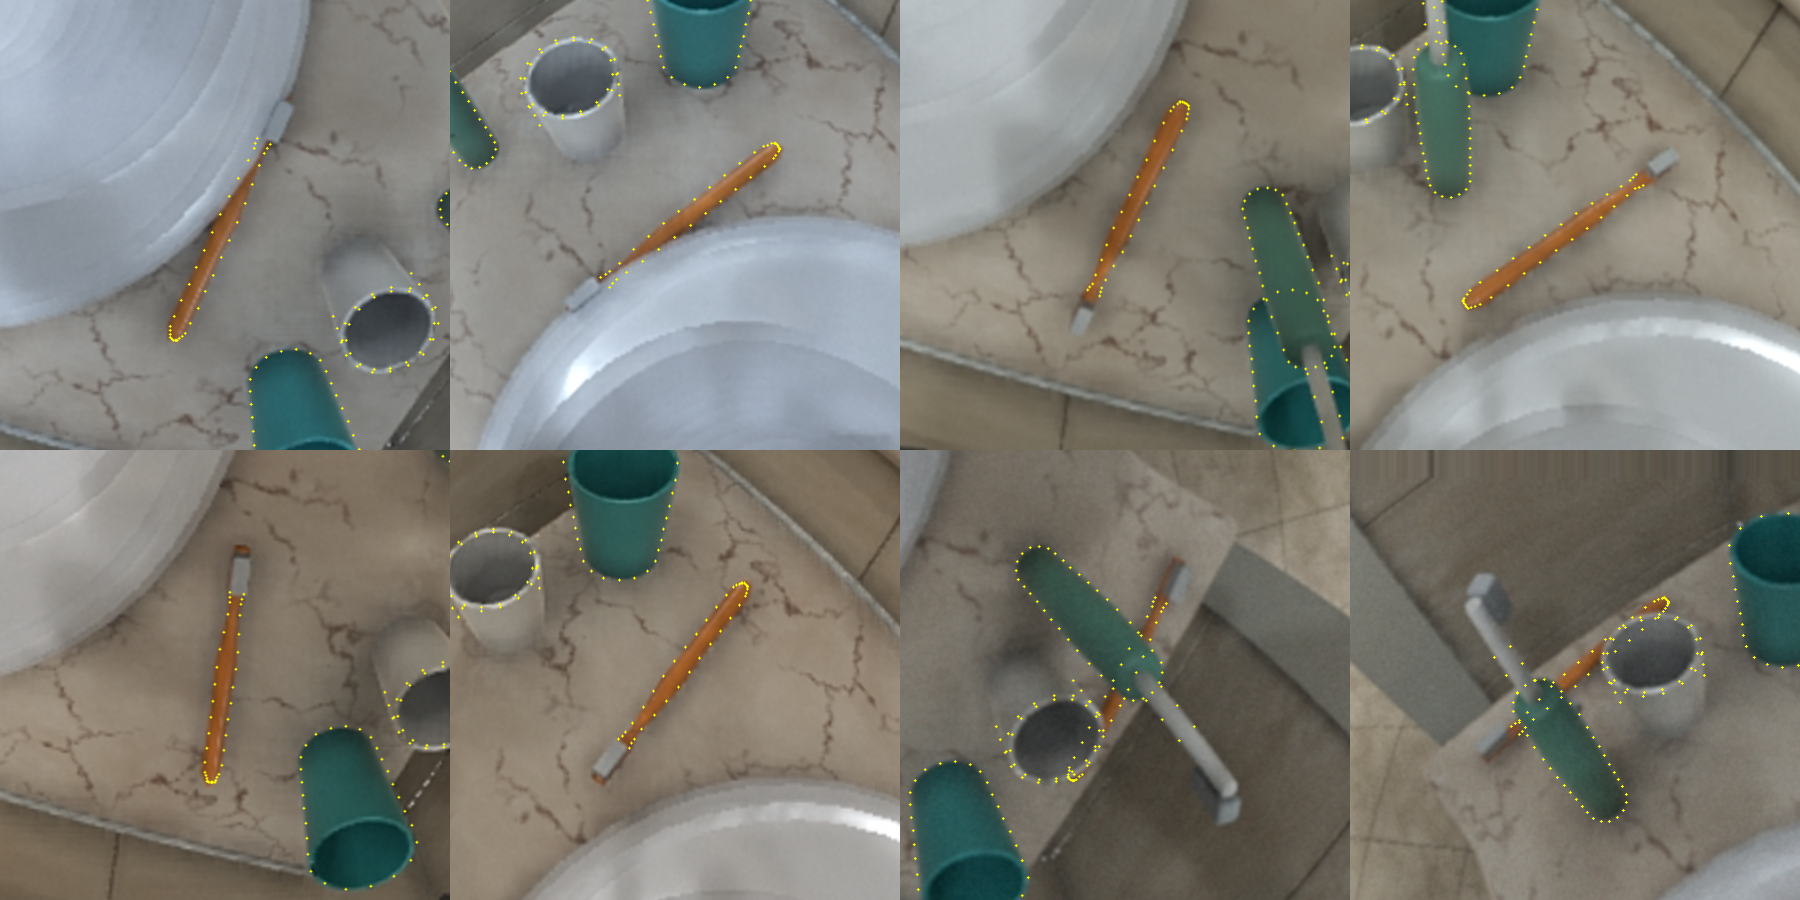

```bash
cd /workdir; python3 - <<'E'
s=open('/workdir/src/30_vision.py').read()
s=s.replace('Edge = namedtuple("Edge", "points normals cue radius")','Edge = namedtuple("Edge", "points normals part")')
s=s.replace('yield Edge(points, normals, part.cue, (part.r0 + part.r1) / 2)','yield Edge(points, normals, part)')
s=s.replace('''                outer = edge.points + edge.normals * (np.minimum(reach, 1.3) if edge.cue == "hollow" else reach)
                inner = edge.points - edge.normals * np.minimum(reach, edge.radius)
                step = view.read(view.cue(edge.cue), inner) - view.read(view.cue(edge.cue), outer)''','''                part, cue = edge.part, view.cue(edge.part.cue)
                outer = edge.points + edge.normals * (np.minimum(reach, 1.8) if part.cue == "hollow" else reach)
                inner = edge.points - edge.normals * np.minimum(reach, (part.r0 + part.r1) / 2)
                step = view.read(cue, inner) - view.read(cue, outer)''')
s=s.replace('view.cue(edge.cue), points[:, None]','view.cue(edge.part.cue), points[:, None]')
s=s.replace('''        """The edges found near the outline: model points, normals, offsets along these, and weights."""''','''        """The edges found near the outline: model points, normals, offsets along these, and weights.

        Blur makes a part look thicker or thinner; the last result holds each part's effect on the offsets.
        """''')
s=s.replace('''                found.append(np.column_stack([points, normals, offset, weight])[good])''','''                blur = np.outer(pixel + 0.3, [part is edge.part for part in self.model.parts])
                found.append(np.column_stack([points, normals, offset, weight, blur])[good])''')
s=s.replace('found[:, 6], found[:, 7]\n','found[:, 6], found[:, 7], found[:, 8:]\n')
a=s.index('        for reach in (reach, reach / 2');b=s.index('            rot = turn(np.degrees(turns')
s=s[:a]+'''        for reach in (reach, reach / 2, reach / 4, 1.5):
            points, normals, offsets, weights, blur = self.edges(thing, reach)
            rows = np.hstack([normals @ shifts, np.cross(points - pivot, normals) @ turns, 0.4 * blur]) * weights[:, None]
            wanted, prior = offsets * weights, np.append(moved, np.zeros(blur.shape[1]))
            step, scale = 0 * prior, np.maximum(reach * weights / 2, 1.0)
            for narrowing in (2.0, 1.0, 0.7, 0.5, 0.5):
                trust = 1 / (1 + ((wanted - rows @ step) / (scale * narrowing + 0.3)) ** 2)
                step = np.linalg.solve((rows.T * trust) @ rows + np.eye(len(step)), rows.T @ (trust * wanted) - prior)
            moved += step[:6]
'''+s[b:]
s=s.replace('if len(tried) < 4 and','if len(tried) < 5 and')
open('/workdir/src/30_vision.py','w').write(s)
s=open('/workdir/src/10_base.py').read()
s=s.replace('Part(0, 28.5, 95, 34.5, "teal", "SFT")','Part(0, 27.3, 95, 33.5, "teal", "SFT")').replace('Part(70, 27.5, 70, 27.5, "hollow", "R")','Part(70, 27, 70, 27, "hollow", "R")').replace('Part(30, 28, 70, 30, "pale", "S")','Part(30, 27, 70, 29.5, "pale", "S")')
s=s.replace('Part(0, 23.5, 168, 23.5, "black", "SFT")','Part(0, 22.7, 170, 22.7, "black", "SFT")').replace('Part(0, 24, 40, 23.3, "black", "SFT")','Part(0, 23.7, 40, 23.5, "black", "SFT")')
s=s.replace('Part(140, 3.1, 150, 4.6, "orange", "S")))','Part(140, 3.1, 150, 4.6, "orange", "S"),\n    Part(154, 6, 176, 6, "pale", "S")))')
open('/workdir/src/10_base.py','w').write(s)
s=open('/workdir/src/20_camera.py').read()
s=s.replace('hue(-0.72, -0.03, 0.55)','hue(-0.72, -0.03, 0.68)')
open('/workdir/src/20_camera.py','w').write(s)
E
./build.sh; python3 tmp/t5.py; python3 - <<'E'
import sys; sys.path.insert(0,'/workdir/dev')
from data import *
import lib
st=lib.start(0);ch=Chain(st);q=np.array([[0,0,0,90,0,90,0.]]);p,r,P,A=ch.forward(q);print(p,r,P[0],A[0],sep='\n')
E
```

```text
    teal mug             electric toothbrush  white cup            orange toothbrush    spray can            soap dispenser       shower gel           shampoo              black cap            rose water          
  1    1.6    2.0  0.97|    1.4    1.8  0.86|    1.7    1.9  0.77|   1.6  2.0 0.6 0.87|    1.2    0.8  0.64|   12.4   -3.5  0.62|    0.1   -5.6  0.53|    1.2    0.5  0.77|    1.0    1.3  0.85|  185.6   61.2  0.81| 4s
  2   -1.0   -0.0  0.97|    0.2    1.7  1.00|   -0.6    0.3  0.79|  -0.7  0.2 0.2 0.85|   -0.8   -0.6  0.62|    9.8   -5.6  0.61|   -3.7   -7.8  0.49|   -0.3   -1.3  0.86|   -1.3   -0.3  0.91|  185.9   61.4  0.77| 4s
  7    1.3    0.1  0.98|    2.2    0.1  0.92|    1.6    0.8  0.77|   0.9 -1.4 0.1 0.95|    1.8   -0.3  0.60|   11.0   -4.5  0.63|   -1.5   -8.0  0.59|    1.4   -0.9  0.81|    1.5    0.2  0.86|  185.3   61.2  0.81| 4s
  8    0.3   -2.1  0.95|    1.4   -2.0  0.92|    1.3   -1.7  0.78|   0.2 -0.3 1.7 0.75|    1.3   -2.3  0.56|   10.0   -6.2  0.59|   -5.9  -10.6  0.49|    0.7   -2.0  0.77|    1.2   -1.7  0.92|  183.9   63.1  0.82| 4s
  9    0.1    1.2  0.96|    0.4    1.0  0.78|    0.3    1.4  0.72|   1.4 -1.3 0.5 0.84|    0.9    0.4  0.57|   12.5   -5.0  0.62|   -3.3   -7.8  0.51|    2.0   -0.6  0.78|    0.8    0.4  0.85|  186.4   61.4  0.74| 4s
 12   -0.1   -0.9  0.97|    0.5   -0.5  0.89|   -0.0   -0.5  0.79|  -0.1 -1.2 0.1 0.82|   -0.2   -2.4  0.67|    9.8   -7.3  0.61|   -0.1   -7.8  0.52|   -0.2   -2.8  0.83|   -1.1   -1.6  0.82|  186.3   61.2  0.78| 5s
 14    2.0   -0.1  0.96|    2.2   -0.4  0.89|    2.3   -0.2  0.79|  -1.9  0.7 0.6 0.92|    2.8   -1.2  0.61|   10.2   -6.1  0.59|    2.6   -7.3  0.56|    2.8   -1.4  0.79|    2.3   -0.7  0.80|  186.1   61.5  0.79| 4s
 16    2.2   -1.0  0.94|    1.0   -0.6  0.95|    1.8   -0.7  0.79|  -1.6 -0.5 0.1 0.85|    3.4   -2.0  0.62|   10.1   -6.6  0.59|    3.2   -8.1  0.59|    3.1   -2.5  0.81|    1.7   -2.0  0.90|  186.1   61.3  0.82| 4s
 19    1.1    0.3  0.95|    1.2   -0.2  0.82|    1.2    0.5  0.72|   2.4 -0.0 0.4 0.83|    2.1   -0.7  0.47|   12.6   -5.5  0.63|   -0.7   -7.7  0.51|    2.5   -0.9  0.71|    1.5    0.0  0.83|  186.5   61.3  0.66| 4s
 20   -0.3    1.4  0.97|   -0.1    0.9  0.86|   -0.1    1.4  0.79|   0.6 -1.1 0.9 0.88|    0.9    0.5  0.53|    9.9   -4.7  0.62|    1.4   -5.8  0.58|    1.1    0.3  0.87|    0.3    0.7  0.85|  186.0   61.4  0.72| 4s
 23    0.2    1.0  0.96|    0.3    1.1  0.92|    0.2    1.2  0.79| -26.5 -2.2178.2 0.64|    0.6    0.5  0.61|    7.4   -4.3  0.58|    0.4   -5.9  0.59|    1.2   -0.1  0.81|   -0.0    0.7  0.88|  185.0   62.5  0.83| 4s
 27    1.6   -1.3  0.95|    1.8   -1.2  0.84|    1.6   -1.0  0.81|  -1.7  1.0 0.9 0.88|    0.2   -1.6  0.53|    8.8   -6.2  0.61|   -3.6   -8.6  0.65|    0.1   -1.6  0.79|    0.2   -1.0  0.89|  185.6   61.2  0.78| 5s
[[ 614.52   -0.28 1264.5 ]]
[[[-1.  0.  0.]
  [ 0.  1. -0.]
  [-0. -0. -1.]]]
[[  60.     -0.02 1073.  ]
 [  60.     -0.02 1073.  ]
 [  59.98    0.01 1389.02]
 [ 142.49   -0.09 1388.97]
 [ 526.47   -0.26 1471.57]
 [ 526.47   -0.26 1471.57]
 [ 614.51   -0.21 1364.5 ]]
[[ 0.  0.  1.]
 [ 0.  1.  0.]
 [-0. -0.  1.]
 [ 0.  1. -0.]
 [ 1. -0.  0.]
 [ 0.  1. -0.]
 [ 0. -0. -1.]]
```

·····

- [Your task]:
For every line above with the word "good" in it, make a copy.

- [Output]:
s=s.replace('''                found.append(np.column_stack([points, normals, offset, weight])[good])''','''                blur = np.outer(pixel + 0.3, [part is edge.part for part in self.model.parts])
                found.append(np.column_stack([points, normals, offset, weight, blur])[good])''')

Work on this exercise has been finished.